Doctors vote against telling patients their beliefs on controversial issues - News - Evening Standard
       

Doctors vote against telling patients their beliefs on controversial issues

Lib Dem MP Dr Evan Harris says we can not have a 'pick and mix' Health Service

Doctors voted today to keep their views on abortion secret from patients.

They rejected the idea that doctors should distribute leaflets to patients or put posters up in the surgery to warn patients if they have a conscientious objection.

Liberal Democrat Dr Evan Harris, who is also a doctor, had sought to persuade the British Medical Association's annual meeting of the need for a 'public health' warning about contentious beliefs.
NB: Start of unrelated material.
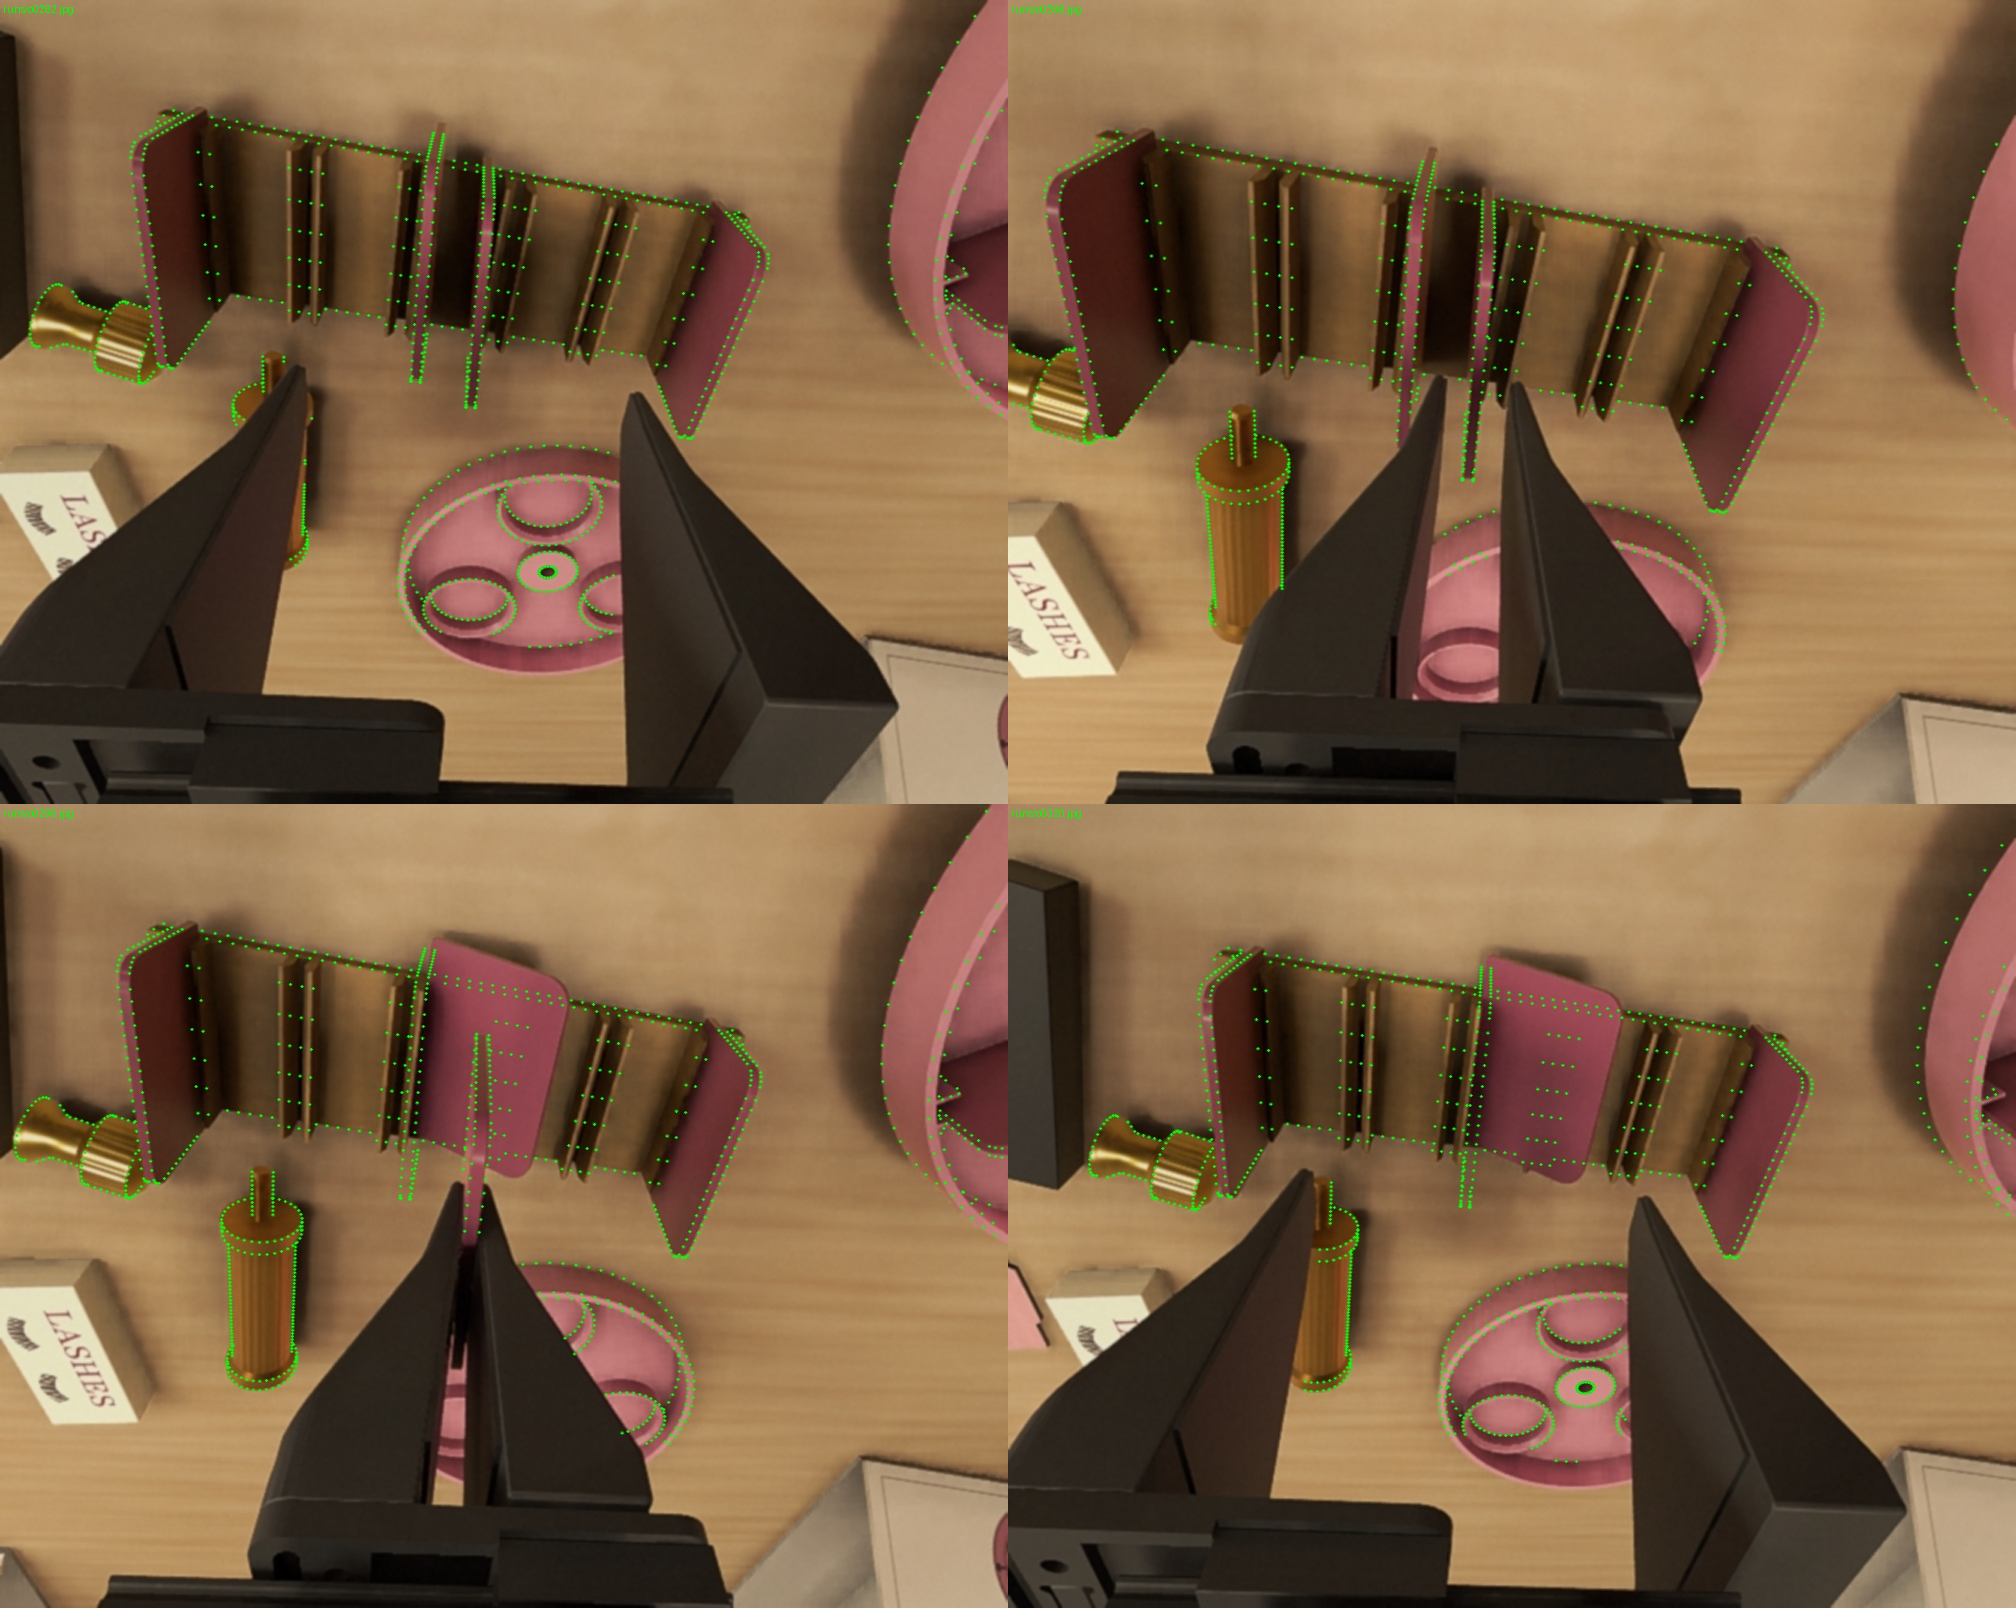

He said there was legal protection supporting the rights of doctors to conscientiously object to abortion and IVF treatment.

Doctors' views on whether it was permissible to withhold treatment from terminally ill patients was also a matter of personal conscience, he argued.

But if the field of issues was widened to include contraception or the morning after pill, it would be dangerous for patients.

He said 'We cannot afford to have a pick and mix Health Service.'

However, Dr David Randall said he was concerned that doctors would be able to exercise their conscience only where the law said they could specifically object.

He rejected the notion that doctors who opposed abortion, for example, would fail to refer patients for treatment because of their personal views.

'This is dangerous, damaging and divisive' he claimed.

Guidance from the General Medical Council issued earlier this year advises doctors to make every effort to tell patients that they have a right to see another doctor in cases of conscientious objection.

But the BMA meeting rejected by 3:1 the proposals that such views should be publicised in advance to patients by means of practice leaflets or posters.